The other issues that most affect the industry? Immigration policy and climate policy. “It’s no secret that a lot of immigrants work in the restaurant industry—most of them on the books, paying taxes,” Colicchio says. “We need immigration policy to bring workers in where they have the same protections as anyone else in this country. We need a guest worker program that works.”

Biden generally agrees with Colicchio’s assessment of the shortcomings of these programs; his campaign’s immigration platform notes that the U.S.’s current temporary worker program is “cumbersome, bureaucratic, and inflexible.” He pledges to work with Congress to reform the temporary work visa system.

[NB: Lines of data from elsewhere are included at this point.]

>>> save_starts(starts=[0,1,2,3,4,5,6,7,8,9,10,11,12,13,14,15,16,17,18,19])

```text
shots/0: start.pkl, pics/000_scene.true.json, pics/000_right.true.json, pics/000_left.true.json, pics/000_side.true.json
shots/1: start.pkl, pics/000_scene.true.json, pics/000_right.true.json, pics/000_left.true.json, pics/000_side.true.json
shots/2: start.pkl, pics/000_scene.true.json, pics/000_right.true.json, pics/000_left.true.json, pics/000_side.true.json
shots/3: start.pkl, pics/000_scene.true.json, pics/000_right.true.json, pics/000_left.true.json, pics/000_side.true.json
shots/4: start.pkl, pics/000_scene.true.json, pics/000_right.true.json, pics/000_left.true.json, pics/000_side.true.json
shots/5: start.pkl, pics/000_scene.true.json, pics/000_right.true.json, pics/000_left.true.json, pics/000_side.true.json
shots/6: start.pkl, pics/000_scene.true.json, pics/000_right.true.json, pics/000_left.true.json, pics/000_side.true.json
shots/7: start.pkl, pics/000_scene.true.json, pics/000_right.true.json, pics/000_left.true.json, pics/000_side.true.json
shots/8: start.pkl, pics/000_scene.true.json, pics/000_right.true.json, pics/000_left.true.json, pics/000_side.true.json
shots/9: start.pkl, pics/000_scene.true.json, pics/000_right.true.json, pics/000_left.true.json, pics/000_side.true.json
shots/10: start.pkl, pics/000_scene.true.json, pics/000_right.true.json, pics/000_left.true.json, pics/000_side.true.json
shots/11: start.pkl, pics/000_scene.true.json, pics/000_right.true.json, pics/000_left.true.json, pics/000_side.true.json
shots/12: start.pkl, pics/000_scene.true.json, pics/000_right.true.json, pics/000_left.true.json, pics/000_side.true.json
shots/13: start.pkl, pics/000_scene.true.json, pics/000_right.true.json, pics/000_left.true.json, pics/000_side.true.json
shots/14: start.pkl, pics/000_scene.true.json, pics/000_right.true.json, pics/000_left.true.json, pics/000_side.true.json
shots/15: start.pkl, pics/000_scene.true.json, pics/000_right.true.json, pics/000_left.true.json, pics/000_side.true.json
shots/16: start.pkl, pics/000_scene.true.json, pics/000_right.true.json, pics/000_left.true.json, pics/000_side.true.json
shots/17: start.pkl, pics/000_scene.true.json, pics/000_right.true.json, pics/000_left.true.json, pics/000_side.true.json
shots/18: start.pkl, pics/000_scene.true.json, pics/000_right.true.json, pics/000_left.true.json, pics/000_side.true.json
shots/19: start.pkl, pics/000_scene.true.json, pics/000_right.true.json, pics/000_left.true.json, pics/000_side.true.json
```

Trump’s immigration policy generally runs counter to the kind of protections for immigrant restaurant and food industry workers that Colicchio describes. The President supports a wall at the U.S.-Mexico border and other restrictions on both authorized and unauthorized immigration. At the onset of the coronavirus pandemic, the White House moved to suspend programs for temporary foreign workers, citing high unemployment within the U.S.

“And it goes without saying that climate affects everything” from food supply to national security, Colicchio says. “If we’re not going to have a planet, it doesn’t matter what happens to restaurants.” Trump’s climate policies prioritize “balanc[ing] environmental protection with economic growth,” and the administration has reversed or weakened several regulations intended to address climate change. Biden’s climate proposal aims for the United States to achieve a “100% clean energy economy” and reach net-zero emissions by 2050.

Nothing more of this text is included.